In an earlier statement, Poroshenko's press office said: "As a result of the conversation (between the Ukrainian president and Putin) agreement was reached on a permanent ceasefire in the Donbass.

"Mutual understanding was achieved concerning the steps which will enable the establishment of peace," it added.

There was no immediate sign on the ground of a halt in the fighting between Kiev's forces and separatists in the mainly Russian-speaking region, which is home to much of Ukraine's heavy industry.

Earlier, Putin's spokesman was quoted in Moscow by Interfax news agency as saying the Russian leader and Poroshenko had largely agreed in their telephone conversation on what needed to be done to resolve Ukraine's six-month-old crisis.

Initial reaction from Ukrainian forces was cautious.

"At the moment that journalists told me of a cease-fire, we came under fire twice," Serhiy Melnichuk, commander of the Aidar volunteer militia battalion in the Donbass, told Ukraine's 112 TV channel.

"We have received no orders yet.

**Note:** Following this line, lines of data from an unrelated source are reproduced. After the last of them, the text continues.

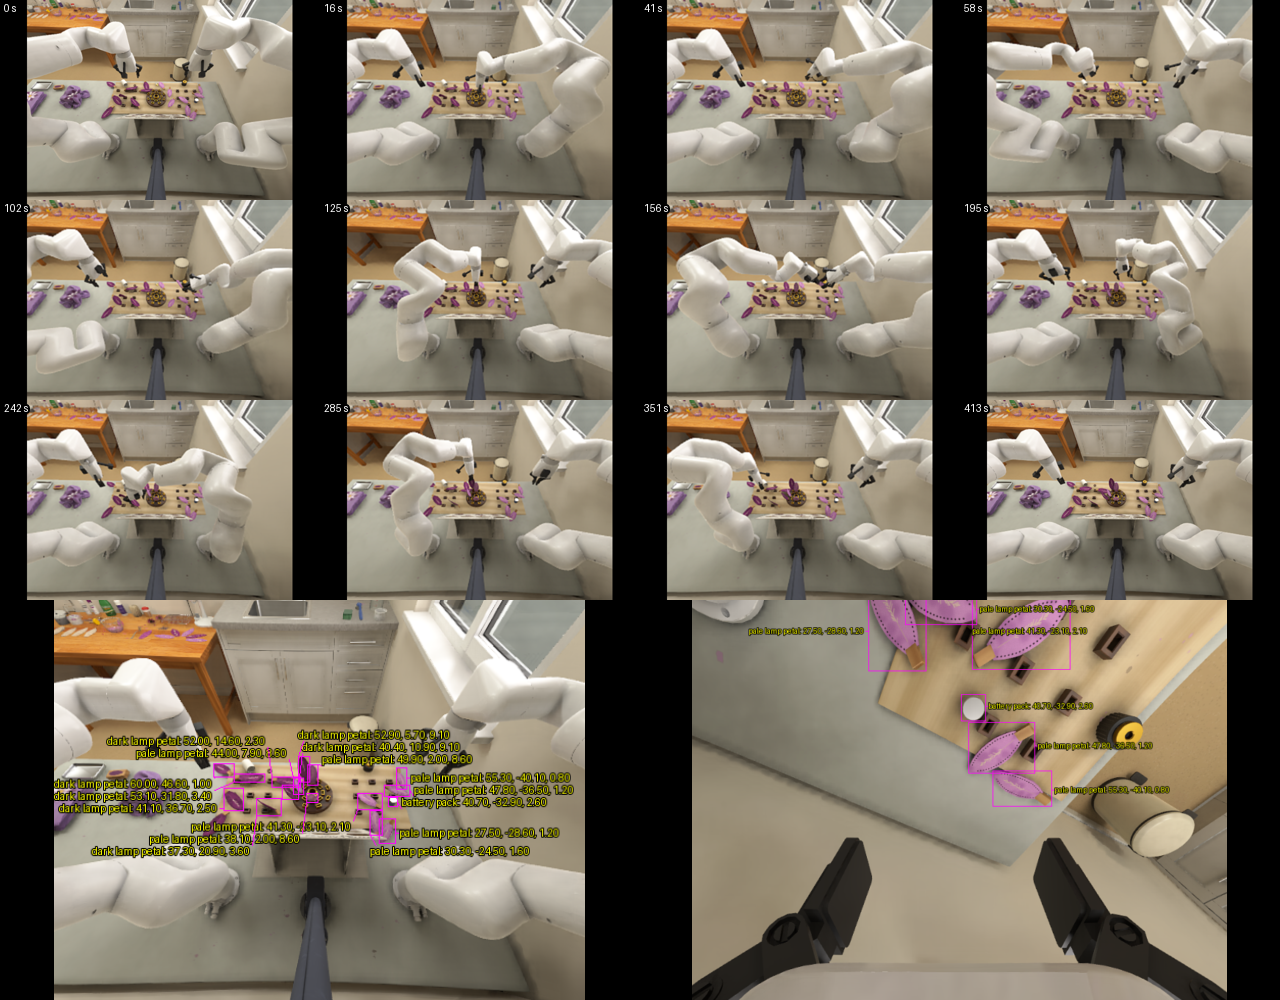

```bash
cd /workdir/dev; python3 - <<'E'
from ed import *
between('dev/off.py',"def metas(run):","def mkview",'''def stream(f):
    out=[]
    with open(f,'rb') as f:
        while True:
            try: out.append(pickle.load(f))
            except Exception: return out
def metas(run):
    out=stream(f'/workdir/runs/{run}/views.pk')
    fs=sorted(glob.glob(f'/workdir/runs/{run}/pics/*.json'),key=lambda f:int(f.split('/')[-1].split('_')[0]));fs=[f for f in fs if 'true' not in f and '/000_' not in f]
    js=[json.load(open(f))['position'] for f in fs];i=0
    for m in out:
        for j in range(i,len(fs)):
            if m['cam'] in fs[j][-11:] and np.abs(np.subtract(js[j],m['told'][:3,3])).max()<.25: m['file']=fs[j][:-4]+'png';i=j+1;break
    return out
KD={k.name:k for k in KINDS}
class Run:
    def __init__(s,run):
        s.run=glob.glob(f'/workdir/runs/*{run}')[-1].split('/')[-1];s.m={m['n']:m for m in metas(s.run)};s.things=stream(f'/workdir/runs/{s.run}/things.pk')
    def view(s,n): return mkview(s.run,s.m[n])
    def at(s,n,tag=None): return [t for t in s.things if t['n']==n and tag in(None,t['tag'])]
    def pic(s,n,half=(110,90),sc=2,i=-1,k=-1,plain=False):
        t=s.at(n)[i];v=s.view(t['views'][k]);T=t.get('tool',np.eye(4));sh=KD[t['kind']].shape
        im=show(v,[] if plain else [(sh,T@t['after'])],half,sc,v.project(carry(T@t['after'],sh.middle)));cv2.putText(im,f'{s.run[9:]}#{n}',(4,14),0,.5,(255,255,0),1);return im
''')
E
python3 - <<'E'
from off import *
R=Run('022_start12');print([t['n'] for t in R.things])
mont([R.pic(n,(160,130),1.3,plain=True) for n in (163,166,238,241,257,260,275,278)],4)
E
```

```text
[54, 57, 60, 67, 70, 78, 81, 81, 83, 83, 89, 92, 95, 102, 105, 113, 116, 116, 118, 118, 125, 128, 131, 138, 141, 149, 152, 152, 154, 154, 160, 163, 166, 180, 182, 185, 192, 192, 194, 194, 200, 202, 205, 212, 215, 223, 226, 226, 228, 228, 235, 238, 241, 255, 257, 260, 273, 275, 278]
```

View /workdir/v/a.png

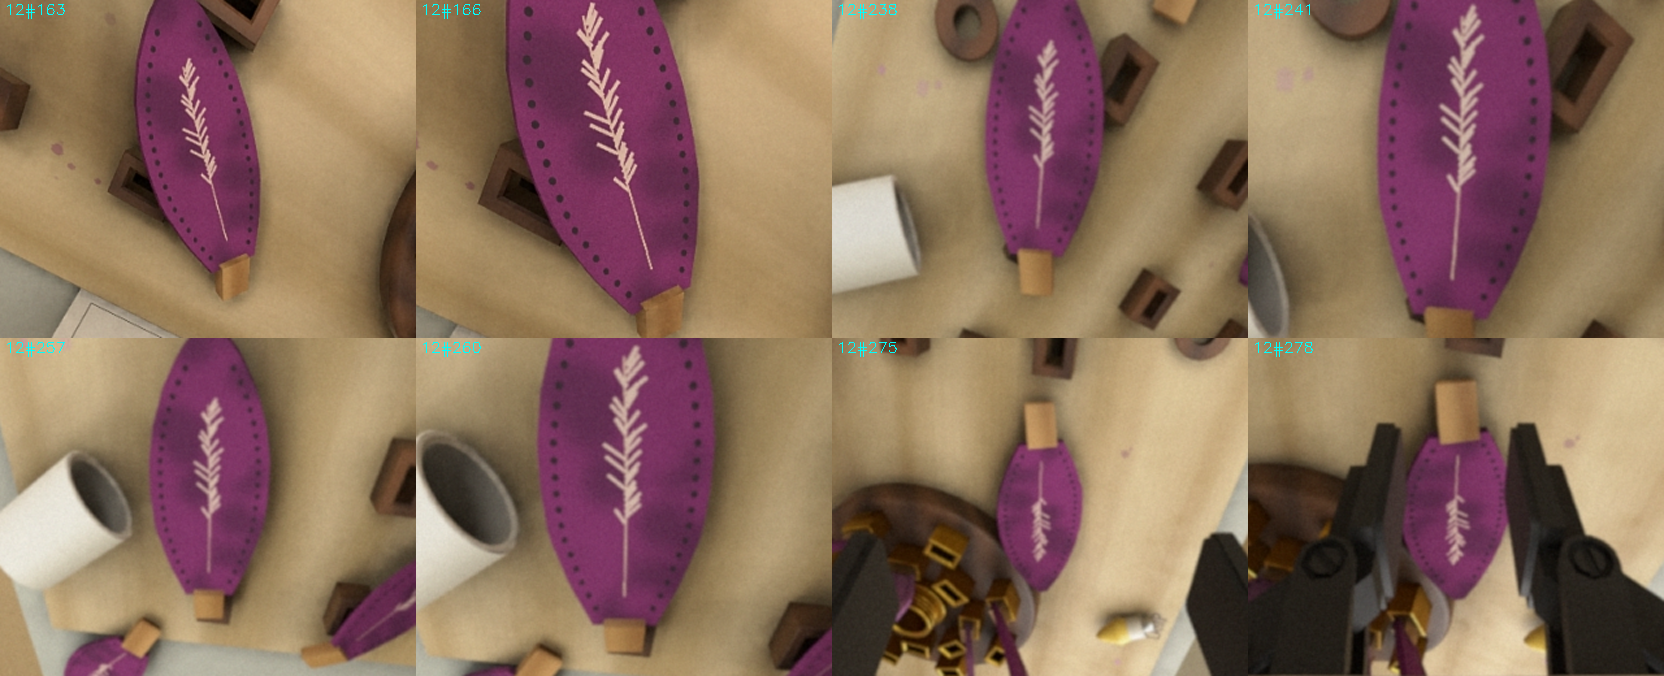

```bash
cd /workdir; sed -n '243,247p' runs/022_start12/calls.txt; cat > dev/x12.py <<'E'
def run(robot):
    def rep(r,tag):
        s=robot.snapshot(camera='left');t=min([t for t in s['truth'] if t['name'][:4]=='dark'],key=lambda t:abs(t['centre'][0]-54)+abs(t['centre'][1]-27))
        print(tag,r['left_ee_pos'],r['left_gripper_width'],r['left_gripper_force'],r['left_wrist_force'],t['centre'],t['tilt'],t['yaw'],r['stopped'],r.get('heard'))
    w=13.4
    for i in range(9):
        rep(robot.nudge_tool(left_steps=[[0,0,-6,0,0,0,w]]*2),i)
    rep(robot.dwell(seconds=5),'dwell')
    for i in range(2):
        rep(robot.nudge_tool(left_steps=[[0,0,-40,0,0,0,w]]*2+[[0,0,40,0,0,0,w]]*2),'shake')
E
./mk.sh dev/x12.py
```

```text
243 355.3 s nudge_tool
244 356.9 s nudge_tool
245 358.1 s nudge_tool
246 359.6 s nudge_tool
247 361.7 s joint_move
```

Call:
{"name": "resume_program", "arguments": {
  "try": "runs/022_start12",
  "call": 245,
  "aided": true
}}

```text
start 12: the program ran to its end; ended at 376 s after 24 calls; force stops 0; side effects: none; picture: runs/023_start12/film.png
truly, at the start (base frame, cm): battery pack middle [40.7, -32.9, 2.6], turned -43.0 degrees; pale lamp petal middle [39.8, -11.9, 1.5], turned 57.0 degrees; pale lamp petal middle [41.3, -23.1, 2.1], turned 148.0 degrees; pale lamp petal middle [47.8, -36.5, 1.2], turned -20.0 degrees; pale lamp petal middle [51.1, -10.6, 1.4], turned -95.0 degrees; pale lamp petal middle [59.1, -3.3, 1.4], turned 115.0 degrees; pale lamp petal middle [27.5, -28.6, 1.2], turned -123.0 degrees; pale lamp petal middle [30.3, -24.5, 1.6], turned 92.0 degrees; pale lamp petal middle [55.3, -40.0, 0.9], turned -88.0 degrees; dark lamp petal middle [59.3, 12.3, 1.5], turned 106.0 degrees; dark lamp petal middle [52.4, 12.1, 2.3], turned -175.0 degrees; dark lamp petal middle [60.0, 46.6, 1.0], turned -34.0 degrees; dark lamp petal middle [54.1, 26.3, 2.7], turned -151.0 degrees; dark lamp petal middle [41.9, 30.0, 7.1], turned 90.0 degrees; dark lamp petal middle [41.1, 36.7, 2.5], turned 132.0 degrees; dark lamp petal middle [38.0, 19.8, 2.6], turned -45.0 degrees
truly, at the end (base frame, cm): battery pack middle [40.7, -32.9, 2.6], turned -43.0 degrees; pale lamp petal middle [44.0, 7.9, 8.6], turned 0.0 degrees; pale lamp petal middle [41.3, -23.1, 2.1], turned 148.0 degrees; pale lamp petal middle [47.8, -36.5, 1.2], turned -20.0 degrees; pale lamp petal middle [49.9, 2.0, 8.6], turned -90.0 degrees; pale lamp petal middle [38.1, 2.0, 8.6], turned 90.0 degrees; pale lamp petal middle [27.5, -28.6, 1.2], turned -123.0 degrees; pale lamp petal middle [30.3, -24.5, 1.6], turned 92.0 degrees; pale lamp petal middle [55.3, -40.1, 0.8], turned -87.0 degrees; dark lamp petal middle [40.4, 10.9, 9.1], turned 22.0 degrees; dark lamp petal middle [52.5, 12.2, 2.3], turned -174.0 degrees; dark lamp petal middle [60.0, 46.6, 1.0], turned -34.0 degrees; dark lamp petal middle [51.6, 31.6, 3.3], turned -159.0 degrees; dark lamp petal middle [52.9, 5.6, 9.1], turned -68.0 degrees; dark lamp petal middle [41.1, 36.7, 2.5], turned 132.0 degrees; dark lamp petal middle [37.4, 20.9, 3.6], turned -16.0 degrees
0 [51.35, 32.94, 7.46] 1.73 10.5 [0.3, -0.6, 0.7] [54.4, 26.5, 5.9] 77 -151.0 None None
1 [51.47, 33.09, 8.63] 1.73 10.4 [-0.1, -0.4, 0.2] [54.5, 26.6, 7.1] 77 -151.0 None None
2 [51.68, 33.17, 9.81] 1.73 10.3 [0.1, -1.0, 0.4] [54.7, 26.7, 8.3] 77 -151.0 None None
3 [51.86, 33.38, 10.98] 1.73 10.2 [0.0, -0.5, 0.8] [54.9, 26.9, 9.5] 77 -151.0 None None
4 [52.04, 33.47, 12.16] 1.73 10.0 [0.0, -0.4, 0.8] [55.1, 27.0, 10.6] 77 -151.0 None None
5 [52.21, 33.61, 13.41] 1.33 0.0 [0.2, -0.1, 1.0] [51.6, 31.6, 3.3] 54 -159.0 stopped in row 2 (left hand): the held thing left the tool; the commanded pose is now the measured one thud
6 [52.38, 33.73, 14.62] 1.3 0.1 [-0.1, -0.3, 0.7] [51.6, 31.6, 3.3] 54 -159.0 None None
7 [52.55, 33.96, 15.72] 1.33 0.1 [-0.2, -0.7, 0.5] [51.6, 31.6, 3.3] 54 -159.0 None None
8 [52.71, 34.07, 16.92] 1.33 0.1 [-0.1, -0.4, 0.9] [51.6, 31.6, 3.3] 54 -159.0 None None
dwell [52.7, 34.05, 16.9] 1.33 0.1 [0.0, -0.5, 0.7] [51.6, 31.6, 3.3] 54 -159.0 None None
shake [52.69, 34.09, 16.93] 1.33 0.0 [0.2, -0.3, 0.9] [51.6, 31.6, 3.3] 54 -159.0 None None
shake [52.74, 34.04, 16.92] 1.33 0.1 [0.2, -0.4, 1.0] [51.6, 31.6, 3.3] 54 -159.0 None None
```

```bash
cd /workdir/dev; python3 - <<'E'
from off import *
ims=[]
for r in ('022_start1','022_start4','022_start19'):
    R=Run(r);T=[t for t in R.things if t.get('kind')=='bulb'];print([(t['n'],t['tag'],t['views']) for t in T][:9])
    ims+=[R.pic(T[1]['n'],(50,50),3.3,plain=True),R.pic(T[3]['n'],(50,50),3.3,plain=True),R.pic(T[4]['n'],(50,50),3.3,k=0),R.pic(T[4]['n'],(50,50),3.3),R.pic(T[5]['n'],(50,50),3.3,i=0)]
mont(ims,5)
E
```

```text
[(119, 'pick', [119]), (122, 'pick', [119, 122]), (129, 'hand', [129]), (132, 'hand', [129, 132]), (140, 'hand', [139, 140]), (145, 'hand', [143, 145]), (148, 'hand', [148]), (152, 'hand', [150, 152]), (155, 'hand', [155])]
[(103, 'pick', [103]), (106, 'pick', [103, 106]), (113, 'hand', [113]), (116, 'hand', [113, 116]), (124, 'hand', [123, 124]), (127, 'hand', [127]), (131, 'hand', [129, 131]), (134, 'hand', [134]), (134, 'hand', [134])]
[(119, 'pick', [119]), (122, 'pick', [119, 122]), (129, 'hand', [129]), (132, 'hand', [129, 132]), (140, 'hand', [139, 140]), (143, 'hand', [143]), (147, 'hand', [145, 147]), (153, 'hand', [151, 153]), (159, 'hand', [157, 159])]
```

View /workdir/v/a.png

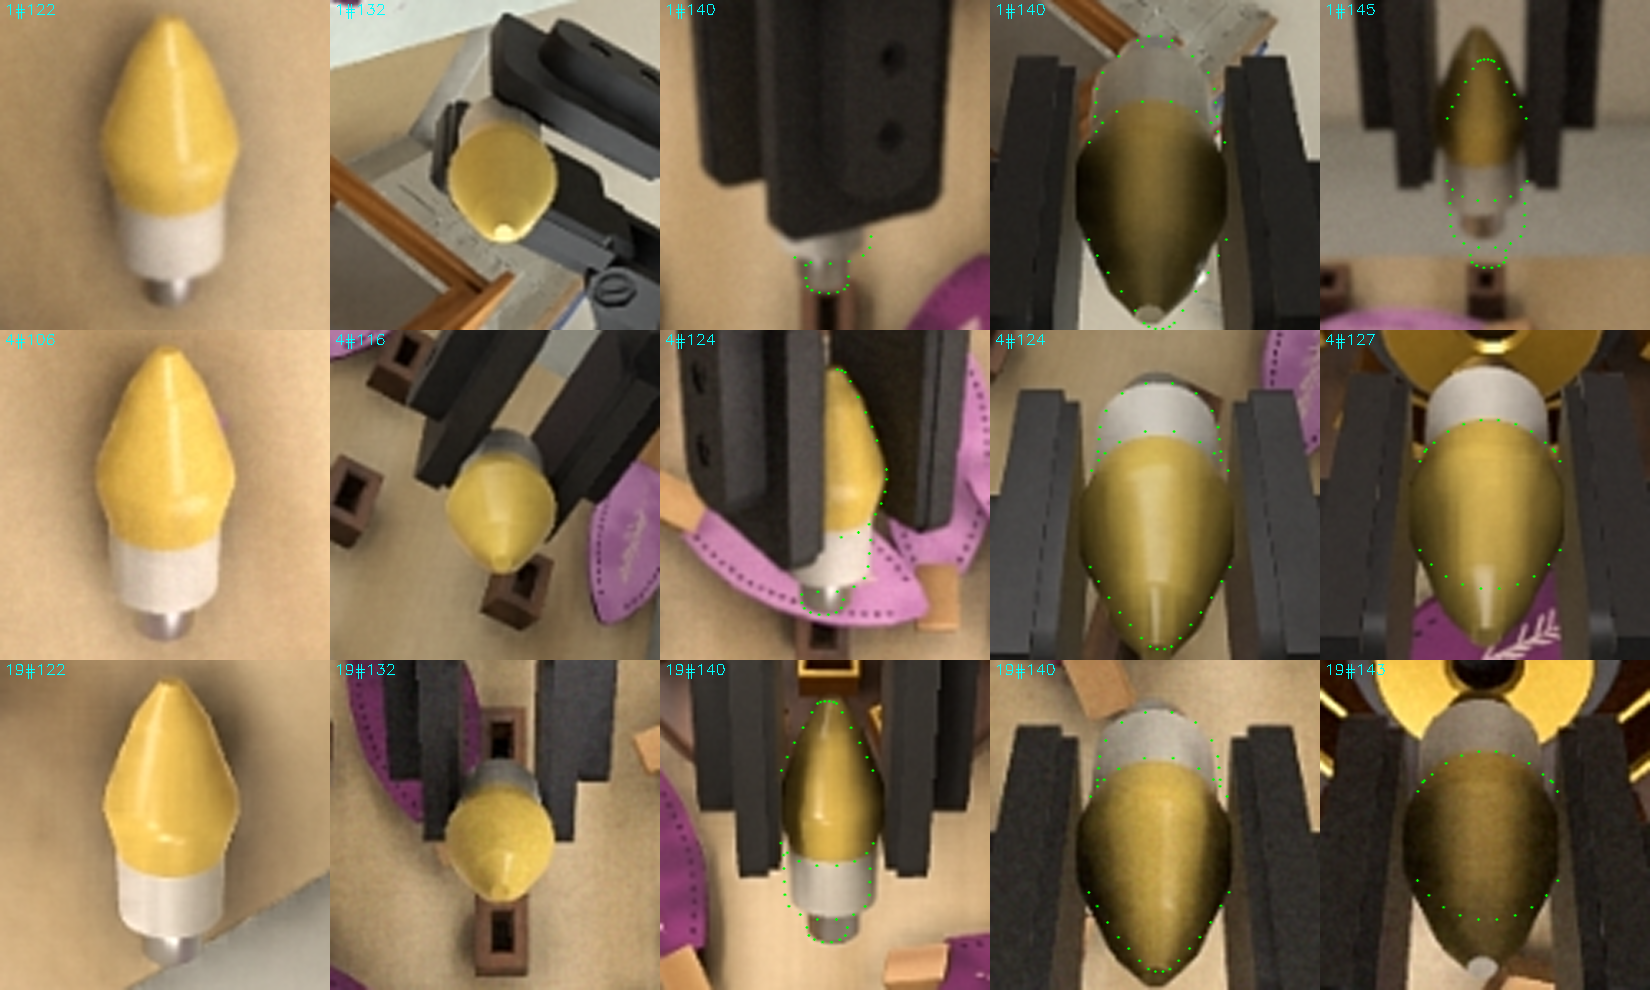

Russia needs to remove its forces from our territory ... We have to stop this slaughter, we are destroying the nation."

Interfax quoted a leading separatist in Donetsk, the biggest city of the Donbass, as saying the separatists were ready to halt their military operations if Kiev also accepted a ceasefire.

"If the Ukrainian side observes its promises on a ceasefire, we are ready for a political resolution of the process," said Miroslav Rudenko, a deputy in the local assembly of the self-proclaimed Donetsk people's republic.

According to the United Nations, the war has killed more than 2,600 people and driven nearly a million from their homes in eastern Ukraine.